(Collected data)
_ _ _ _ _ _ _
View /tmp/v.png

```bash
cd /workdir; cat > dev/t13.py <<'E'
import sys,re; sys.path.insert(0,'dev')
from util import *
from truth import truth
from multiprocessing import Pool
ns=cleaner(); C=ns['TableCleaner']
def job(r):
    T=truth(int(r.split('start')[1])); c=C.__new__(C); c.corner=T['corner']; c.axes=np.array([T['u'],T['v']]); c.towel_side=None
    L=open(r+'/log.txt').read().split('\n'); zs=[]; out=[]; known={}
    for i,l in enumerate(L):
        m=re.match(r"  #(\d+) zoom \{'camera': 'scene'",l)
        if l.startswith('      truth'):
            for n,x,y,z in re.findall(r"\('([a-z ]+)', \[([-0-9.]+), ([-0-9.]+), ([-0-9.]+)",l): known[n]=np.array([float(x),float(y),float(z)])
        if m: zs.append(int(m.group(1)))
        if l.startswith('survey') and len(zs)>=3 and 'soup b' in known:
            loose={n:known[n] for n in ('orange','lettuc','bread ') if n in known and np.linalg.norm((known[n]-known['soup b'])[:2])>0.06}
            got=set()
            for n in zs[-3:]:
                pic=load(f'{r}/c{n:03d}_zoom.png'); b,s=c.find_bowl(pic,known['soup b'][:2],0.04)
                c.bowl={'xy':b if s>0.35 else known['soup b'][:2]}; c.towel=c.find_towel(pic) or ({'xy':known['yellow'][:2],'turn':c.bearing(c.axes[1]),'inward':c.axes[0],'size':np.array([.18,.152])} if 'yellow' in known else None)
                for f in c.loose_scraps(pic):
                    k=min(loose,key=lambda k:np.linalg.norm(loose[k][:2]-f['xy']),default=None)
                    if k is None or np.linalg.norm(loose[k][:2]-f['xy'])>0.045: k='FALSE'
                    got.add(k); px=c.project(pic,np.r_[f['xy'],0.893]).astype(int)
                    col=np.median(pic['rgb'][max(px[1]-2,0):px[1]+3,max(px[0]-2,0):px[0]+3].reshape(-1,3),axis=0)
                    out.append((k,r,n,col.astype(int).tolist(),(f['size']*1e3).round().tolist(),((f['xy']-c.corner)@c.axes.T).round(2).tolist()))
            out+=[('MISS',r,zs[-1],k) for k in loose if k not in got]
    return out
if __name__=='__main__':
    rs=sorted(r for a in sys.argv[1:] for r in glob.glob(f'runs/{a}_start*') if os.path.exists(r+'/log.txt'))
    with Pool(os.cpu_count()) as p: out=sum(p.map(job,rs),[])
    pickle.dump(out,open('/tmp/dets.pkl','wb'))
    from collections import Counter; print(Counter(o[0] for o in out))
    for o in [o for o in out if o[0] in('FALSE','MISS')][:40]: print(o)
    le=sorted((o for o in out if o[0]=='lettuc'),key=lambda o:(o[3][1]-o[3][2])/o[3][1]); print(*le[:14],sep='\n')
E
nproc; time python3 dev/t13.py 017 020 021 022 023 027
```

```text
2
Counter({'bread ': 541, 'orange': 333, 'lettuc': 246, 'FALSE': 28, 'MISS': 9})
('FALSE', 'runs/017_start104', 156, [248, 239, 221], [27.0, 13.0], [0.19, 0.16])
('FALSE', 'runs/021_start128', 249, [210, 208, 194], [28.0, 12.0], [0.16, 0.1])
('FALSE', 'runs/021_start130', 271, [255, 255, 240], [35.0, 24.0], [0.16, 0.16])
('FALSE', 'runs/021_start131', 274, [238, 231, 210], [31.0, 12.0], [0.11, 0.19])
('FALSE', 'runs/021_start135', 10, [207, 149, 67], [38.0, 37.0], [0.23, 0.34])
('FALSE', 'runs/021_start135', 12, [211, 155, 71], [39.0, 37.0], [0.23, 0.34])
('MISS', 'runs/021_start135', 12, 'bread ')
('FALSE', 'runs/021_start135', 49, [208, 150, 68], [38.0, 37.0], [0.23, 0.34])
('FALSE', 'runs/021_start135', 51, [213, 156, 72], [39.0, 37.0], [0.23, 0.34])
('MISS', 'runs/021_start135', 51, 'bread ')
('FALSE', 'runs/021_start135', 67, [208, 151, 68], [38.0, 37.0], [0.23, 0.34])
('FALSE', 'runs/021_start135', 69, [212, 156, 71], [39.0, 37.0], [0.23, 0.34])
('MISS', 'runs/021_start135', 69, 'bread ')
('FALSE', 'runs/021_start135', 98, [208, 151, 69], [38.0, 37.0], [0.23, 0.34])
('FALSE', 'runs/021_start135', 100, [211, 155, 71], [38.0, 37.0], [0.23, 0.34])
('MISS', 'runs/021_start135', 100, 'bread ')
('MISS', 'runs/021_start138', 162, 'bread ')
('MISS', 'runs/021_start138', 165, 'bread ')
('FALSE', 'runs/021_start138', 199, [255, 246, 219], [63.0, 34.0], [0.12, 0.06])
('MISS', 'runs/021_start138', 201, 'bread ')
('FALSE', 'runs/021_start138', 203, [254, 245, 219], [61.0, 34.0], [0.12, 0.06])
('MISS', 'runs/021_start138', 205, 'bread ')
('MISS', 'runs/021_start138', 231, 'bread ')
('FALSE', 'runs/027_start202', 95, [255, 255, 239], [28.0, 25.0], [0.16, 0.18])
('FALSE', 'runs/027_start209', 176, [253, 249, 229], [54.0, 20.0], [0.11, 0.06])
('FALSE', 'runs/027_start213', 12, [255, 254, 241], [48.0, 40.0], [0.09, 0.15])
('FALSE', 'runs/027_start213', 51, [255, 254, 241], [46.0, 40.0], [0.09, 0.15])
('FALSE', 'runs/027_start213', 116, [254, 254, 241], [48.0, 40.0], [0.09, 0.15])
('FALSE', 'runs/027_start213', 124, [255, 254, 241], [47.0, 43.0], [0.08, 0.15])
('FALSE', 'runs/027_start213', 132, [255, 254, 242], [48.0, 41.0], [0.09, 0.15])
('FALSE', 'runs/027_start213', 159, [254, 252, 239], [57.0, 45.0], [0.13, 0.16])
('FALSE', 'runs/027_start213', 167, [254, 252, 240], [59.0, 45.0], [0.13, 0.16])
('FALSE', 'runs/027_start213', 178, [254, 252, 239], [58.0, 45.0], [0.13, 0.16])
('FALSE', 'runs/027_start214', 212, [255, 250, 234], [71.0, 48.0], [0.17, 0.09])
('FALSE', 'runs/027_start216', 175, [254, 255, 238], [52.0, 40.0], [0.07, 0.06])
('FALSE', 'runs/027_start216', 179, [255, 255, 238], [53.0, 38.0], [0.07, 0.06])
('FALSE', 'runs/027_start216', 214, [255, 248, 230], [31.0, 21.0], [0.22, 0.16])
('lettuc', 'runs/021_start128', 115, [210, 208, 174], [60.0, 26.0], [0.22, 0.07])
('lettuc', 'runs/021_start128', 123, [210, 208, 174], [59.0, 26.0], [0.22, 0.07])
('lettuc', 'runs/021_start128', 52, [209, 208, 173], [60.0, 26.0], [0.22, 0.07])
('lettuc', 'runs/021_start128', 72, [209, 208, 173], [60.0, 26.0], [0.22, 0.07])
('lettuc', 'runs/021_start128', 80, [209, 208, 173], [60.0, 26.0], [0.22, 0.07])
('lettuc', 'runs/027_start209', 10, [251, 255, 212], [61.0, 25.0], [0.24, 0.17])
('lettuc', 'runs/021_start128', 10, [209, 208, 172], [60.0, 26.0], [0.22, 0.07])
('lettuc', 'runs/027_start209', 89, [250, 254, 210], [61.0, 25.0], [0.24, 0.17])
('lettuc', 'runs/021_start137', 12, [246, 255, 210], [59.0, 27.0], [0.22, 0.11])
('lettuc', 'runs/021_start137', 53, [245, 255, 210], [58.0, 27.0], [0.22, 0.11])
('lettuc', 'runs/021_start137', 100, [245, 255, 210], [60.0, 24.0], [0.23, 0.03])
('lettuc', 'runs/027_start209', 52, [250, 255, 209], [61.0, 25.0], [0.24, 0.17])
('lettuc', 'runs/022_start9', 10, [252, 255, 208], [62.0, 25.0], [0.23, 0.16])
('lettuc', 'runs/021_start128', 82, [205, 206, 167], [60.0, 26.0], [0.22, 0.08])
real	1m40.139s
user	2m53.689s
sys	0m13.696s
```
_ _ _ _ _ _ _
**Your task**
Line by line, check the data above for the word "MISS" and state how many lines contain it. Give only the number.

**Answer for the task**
12